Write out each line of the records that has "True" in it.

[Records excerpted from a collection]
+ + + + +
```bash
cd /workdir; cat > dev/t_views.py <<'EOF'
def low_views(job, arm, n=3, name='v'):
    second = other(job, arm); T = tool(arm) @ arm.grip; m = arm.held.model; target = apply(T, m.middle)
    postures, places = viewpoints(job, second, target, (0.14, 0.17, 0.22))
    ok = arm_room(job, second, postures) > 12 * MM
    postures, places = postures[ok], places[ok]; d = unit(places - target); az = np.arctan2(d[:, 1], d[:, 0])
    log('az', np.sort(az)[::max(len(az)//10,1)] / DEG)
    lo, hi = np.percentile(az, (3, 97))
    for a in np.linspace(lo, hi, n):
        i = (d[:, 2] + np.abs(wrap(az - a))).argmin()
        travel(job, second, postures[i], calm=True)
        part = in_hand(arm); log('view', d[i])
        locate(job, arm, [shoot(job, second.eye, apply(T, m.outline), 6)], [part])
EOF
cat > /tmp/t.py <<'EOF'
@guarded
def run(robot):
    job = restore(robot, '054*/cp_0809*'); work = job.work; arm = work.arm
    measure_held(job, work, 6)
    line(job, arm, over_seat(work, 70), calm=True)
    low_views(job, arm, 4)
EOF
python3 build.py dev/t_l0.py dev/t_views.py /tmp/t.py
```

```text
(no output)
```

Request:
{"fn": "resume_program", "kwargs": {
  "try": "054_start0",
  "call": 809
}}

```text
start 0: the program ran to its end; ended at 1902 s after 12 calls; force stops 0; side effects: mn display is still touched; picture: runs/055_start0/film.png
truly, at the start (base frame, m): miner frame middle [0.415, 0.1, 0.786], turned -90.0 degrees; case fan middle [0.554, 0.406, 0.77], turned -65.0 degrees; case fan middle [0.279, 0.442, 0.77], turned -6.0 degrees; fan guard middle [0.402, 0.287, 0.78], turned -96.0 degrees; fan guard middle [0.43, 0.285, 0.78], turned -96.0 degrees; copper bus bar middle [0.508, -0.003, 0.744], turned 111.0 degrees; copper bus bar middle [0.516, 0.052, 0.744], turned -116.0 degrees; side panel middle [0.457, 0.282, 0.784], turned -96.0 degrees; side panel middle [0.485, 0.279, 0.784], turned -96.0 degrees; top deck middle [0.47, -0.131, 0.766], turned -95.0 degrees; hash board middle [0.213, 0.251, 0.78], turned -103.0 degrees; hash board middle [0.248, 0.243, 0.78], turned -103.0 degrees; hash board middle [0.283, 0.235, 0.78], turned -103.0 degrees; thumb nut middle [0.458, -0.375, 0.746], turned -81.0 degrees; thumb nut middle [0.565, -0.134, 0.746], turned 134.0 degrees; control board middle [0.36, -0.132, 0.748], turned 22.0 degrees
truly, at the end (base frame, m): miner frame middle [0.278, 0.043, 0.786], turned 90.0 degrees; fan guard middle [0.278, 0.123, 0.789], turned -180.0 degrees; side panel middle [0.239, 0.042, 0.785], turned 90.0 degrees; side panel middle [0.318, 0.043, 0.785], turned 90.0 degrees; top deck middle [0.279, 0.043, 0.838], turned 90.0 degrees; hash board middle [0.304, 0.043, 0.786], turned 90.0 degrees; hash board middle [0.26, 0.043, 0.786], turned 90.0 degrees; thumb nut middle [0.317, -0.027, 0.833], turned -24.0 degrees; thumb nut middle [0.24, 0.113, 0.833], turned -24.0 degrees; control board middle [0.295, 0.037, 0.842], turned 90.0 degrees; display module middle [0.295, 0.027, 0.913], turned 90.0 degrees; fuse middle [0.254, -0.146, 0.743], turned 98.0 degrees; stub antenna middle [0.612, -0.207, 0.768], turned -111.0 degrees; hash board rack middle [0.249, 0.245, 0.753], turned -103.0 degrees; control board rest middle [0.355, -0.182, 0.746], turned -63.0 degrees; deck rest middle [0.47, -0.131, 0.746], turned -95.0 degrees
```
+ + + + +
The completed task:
        travel(job, second, postures[i], calm=True)
    line(job, arm, over_seat(work, 70), calm=True)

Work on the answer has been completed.